Pieris Pharmaceuticals Inc (NASDAQ:PIRS), a biotechnology company based in United States, saw a significant share price rise of over 20% in the past couple of months on the NasdaqCM. Less covered, small-stocks like PIRS sees more of an opportunity for mispricing due to the lack of information available to the public, which can be a good thing. So, could PIRS still be trading at a low price relative to its actual value? Let’s examine PIRS’s valuation and outlook in more detail to determine if there’s still a bargain opportunity. See our latest analysis for PIRS
Is PIRS still cheap?
PIRS is currently overpriced based on my relative valuation model. In this instance, I’ve used price-to-book ratio (PB) ratio given that there is not enough information to reliably forecast the stock’s cash flows, and its earnings doesn’t seem to reflect its true value.
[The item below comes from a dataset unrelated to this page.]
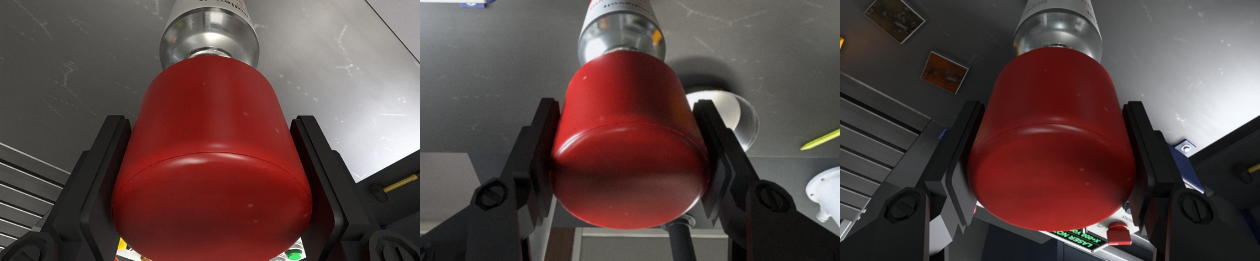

I find that PIRS’s ratio of 27.6x is above its peer average of 4.4x, which suggests the stock is overvalued compared to the biotechnology industry. If you like the stock, you may want to keep an eye out for a potential price decline in the future. Given that PIRS’s share is fairly volatile (i.e. its price movements are magnified relative to the rest of the market) this could mean the price can sink lower, giving us another chance to buy in the future. This is based on its high beta, which is a good indicator for share price volatility.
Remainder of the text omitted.